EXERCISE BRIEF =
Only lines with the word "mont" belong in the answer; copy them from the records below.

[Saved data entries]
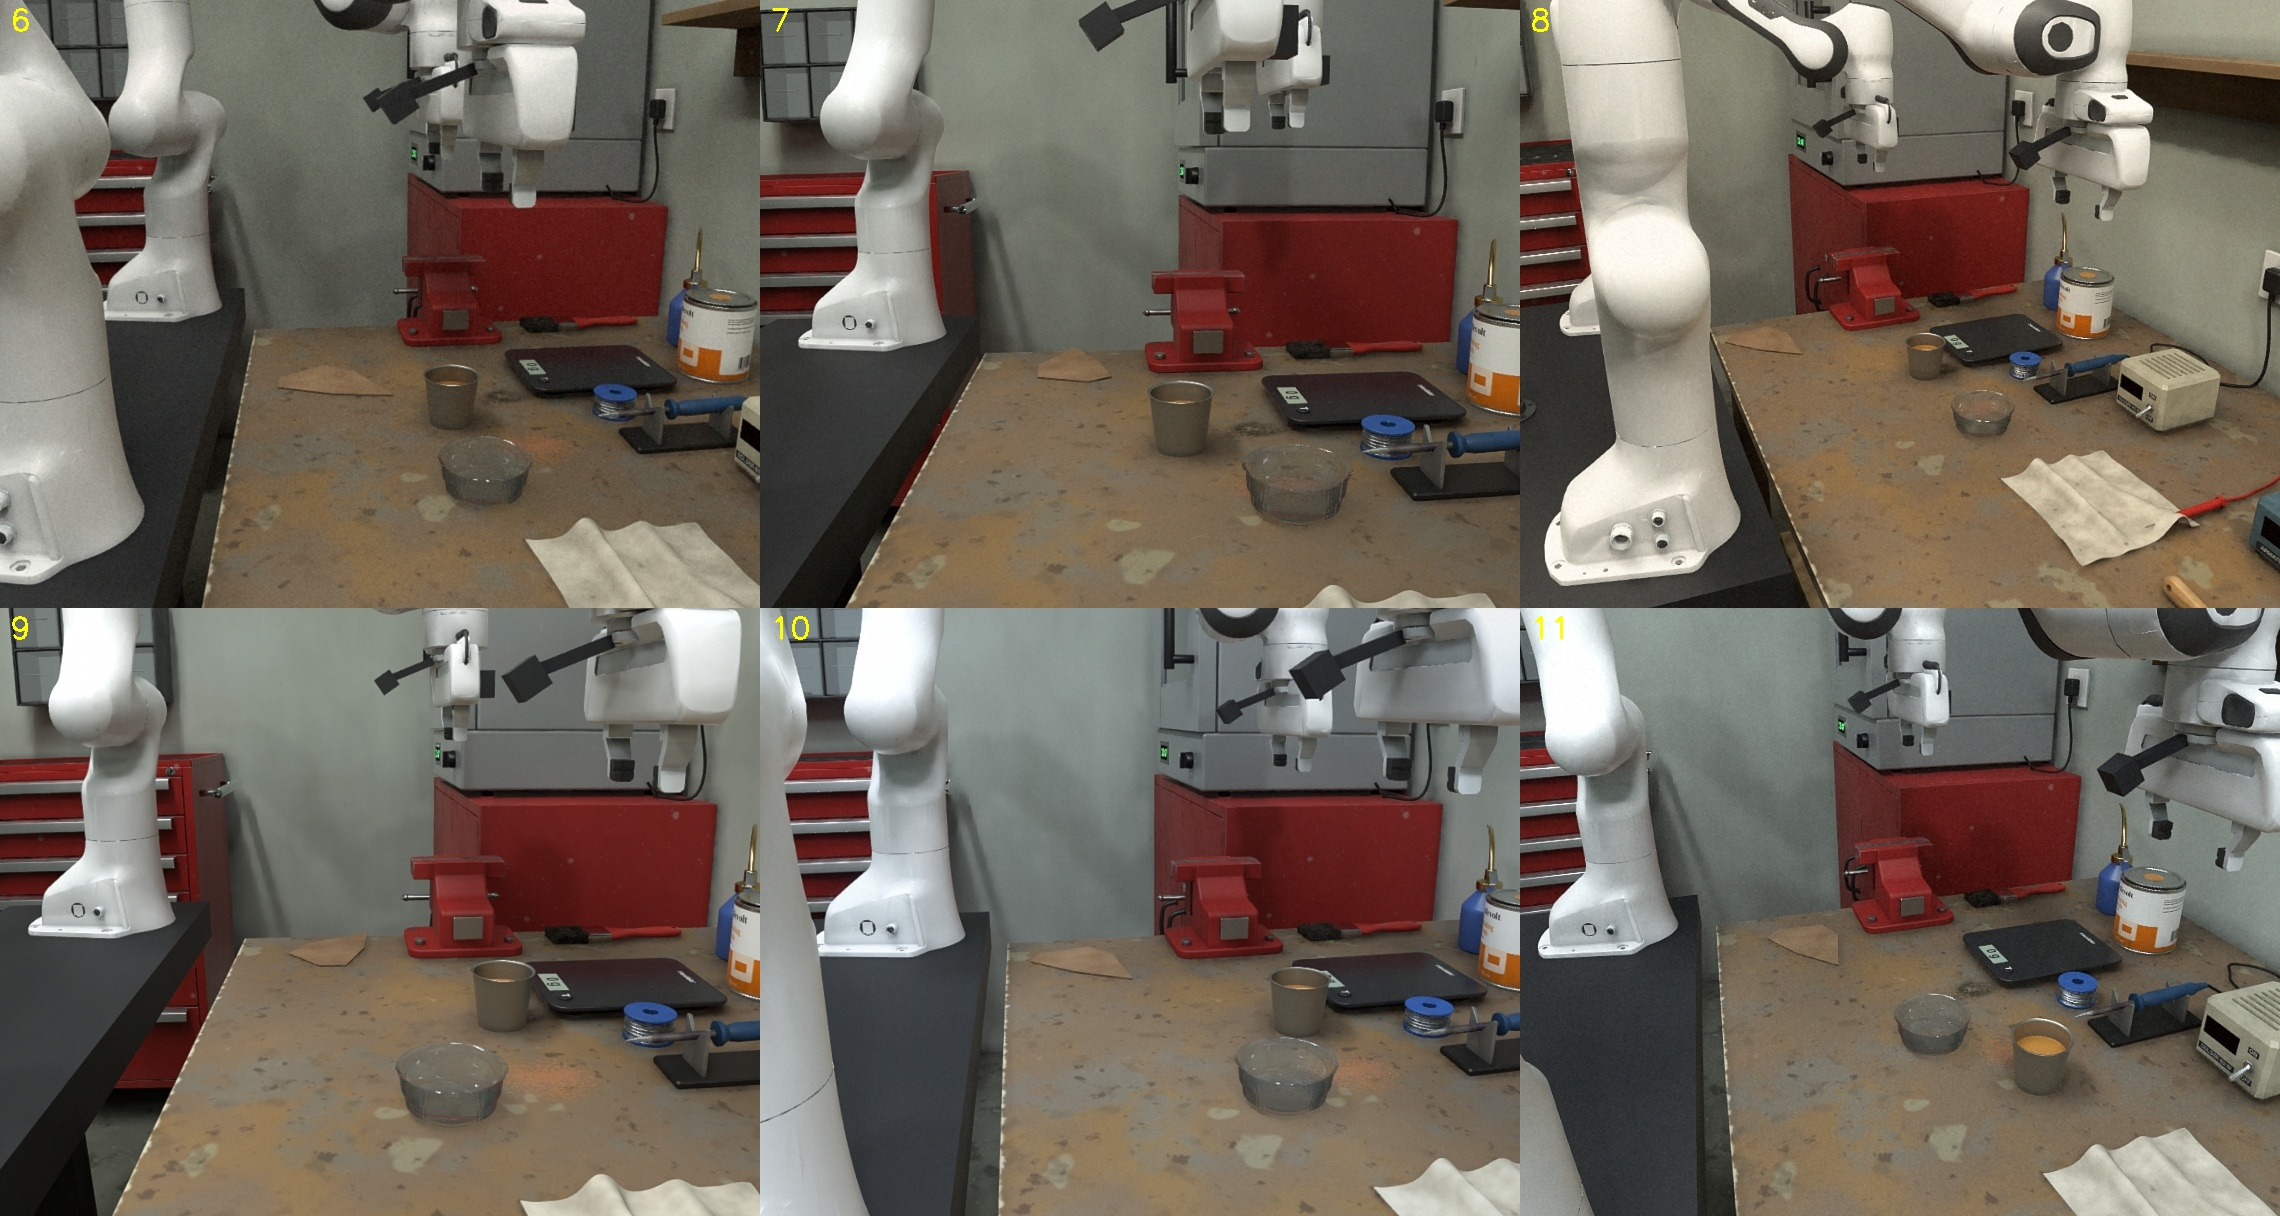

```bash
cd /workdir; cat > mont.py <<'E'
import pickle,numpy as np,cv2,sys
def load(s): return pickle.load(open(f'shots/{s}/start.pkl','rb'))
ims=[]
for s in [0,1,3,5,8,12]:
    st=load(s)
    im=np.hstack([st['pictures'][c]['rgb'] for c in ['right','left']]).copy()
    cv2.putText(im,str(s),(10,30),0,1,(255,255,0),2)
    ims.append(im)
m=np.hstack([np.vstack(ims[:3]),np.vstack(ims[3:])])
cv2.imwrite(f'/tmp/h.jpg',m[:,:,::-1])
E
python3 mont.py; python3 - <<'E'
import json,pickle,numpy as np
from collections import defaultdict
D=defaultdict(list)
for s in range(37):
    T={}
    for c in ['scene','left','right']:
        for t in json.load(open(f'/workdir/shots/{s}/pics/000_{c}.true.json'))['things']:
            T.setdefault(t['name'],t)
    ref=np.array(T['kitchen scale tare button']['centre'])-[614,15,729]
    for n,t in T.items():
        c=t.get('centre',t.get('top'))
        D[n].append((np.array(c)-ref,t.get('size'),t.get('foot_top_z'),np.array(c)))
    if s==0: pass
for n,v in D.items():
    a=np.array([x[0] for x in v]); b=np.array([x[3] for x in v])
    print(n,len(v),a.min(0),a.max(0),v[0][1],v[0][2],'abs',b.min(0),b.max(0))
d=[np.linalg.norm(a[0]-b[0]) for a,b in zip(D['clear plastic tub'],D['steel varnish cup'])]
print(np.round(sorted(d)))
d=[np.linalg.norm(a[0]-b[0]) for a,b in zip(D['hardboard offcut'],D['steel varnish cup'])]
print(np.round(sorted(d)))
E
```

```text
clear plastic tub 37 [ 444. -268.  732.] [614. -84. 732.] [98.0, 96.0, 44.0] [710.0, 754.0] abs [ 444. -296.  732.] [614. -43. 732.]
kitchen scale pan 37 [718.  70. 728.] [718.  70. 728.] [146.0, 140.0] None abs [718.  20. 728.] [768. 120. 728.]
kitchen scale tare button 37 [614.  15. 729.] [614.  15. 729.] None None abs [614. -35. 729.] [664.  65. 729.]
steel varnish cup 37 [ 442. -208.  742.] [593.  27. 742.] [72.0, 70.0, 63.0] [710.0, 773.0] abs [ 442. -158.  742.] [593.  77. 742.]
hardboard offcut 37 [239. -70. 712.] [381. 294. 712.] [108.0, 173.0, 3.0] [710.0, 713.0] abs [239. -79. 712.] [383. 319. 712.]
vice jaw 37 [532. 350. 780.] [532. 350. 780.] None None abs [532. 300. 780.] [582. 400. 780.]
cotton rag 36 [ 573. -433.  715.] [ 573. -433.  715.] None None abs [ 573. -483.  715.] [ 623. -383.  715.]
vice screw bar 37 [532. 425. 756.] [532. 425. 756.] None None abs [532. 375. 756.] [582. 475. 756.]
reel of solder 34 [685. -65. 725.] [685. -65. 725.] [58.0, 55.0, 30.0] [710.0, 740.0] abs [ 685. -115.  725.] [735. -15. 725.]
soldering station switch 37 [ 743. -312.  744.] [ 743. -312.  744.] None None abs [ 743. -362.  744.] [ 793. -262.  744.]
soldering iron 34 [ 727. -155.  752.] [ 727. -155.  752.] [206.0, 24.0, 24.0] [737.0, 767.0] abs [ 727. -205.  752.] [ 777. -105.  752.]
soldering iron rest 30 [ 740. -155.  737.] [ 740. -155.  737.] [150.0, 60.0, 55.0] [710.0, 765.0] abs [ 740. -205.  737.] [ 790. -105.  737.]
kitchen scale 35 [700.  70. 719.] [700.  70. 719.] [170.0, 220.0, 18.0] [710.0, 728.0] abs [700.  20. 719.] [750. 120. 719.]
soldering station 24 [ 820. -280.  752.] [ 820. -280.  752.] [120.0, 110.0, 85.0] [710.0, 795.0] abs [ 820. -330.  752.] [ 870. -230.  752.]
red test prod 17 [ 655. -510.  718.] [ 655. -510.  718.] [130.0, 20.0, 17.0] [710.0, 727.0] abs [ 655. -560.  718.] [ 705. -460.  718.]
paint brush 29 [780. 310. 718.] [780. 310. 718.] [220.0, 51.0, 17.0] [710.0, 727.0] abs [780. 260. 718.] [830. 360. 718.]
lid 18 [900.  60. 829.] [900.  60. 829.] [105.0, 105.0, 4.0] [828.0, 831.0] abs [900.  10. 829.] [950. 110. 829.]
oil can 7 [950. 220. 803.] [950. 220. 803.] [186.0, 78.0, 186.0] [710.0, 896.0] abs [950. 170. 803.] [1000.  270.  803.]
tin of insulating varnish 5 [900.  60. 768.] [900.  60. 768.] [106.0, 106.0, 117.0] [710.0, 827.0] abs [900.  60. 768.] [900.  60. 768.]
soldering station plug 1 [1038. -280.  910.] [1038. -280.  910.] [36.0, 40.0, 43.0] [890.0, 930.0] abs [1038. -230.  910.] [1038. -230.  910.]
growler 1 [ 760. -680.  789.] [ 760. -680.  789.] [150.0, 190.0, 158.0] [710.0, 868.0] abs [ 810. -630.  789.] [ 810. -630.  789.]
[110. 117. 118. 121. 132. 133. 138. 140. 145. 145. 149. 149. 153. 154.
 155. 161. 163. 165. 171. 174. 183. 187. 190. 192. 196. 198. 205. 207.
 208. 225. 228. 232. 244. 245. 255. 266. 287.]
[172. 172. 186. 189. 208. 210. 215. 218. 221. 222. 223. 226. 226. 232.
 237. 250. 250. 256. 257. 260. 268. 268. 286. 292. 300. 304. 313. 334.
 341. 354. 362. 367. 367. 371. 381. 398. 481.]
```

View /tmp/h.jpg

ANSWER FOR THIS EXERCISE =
cd /workdir; cat > mont.py <<'E'
python3 mont.py; python3 - <<'E'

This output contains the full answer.